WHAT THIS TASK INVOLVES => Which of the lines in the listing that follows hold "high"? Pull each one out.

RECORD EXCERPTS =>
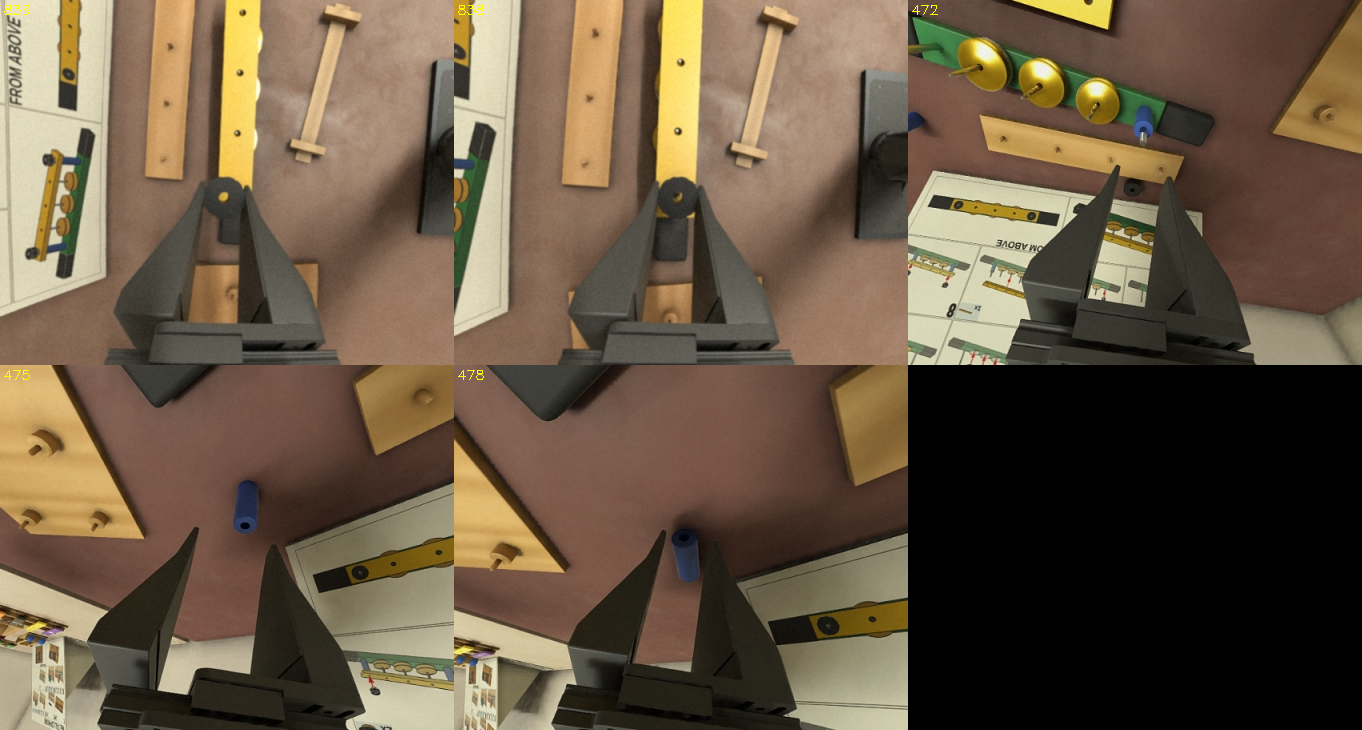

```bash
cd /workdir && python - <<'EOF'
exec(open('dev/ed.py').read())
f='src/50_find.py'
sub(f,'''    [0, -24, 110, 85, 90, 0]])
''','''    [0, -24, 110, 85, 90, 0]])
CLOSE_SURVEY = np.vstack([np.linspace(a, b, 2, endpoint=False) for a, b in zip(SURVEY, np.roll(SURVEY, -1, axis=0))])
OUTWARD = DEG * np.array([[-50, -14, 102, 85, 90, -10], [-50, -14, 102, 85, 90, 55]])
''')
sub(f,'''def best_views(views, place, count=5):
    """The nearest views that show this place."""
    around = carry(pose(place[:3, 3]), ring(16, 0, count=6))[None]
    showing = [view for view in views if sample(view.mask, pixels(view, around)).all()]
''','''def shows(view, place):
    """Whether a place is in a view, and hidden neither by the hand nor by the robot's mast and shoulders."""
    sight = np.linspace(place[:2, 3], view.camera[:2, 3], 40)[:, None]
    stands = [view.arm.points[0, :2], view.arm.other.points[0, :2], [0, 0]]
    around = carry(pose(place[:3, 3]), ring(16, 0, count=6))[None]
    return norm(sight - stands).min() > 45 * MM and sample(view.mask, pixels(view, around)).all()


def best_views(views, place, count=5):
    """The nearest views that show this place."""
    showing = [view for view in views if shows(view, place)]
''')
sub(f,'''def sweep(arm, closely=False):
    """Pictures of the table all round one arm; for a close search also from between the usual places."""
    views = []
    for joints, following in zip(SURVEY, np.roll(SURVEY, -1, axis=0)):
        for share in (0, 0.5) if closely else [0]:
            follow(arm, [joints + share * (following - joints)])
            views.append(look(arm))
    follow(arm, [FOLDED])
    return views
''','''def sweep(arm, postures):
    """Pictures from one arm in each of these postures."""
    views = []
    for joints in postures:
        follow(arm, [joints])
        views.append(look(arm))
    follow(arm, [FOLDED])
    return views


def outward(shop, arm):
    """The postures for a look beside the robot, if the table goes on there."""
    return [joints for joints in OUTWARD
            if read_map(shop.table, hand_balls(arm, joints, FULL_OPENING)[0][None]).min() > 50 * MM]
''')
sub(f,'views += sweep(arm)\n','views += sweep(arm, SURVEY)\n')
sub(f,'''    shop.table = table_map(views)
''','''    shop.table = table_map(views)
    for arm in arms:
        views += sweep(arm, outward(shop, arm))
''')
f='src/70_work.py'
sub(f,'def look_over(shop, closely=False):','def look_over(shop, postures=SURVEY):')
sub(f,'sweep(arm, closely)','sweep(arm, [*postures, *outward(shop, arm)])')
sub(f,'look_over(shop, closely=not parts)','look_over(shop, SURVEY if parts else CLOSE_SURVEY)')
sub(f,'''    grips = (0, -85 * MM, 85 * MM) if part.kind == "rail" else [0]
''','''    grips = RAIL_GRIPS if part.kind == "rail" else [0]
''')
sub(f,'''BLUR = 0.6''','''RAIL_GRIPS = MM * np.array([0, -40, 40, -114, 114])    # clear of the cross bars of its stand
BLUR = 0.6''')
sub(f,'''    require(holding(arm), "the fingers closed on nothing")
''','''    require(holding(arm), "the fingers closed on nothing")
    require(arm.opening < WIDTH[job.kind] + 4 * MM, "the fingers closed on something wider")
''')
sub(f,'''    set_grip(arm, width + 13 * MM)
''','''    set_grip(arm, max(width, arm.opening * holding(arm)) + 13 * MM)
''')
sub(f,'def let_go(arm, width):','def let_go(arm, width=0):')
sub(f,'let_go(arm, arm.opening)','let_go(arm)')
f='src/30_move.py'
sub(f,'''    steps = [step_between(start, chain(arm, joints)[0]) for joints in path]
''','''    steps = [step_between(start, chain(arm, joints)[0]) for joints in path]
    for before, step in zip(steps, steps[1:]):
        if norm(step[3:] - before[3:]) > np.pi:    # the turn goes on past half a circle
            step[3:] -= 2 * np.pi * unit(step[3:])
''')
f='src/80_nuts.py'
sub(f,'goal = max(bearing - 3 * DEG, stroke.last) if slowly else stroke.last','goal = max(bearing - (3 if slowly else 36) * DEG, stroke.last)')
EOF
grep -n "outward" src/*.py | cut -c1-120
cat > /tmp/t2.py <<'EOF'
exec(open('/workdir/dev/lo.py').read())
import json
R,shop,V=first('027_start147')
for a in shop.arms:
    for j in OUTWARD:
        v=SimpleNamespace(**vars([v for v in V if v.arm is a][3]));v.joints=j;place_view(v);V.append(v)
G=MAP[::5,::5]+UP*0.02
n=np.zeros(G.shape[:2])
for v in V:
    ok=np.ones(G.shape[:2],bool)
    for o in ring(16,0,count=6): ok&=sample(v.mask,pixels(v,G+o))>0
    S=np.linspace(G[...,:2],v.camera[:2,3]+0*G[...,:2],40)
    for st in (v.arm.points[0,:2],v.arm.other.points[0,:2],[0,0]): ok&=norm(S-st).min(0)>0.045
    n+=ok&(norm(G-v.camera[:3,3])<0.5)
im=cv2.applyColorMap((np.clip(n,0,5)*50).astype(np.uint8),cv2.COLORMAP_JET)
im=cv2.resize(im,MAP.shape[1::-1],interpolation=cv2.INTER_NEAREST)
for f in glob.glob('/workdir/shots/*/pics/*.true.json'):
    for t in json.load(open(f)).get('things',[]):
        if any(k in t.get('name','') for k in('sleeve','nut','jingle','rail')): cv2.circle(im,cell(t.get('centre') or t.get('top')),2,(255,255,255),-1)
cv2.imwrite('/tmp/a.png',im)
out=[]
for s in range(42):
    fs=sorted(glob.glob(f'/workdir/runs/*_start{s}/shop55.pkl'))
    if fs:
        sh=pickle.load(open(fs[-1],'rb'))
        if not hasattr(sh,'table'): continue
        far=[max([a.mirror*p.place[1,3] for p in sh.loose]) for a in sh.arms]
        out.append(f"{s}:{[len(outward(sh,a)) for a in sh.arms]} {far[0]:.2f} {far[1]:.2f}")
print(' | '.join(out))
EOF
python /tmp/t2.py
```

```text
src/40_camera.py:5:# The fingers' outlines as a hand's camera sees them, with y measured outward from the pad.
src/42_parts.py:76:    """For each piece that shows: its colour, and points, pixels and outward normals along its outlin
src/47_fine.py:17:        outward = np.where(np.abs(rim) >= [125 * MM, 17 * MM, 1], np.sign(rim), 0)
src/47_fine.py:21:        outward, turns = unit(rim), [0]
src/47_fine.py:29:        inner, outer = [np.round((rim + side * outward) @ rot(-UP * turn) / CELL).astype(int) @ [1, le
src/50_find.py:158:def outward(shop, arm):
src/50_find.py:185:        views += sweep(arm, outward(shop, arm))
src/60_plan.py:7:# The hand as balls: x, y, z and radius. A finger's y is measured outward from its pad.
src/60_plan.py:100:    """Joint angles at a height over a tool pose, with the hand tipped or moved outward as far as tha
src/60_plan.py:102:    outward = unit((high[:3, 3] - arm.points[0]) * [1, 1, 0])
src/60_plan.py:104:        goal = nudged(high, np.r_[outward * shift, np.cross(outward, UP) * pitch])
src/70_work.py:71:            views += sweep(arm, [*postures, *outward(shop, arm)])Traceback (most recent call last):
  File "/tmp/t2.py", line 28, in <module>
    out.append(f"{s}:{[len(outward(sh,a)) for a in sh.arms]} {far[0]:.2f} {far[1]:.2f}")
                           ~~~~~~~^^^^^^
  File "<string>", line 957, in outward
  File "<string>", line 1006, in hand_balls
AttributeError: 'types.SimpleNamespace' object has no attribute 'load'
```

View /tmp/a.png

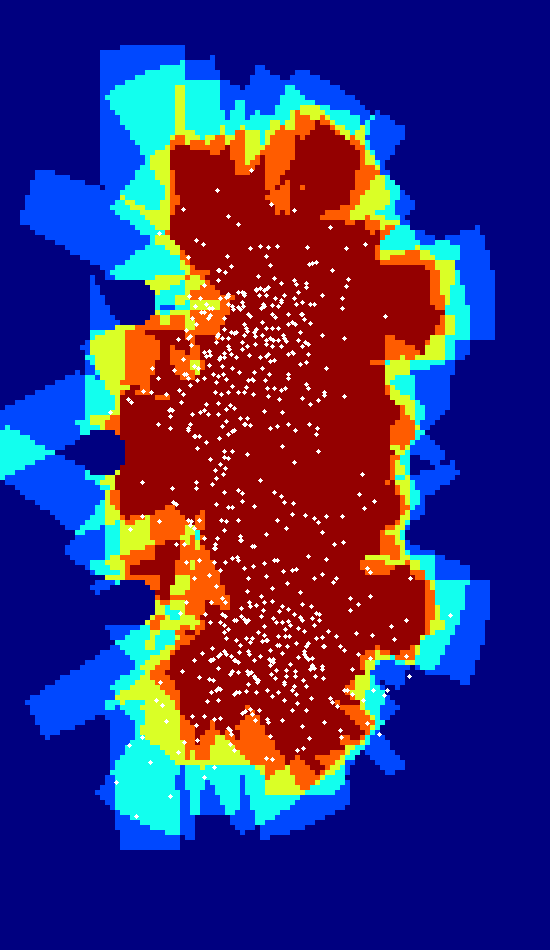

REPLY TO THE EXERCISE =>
src/60_plan.py:102:    outward = unit((high[:3, 3] - arm.points[0]) * [1, 1, 0])
src/60_plan.py:104:        goal = nudged(high, np.r_[outward * shift, np.cross(outward, UP) * pitch])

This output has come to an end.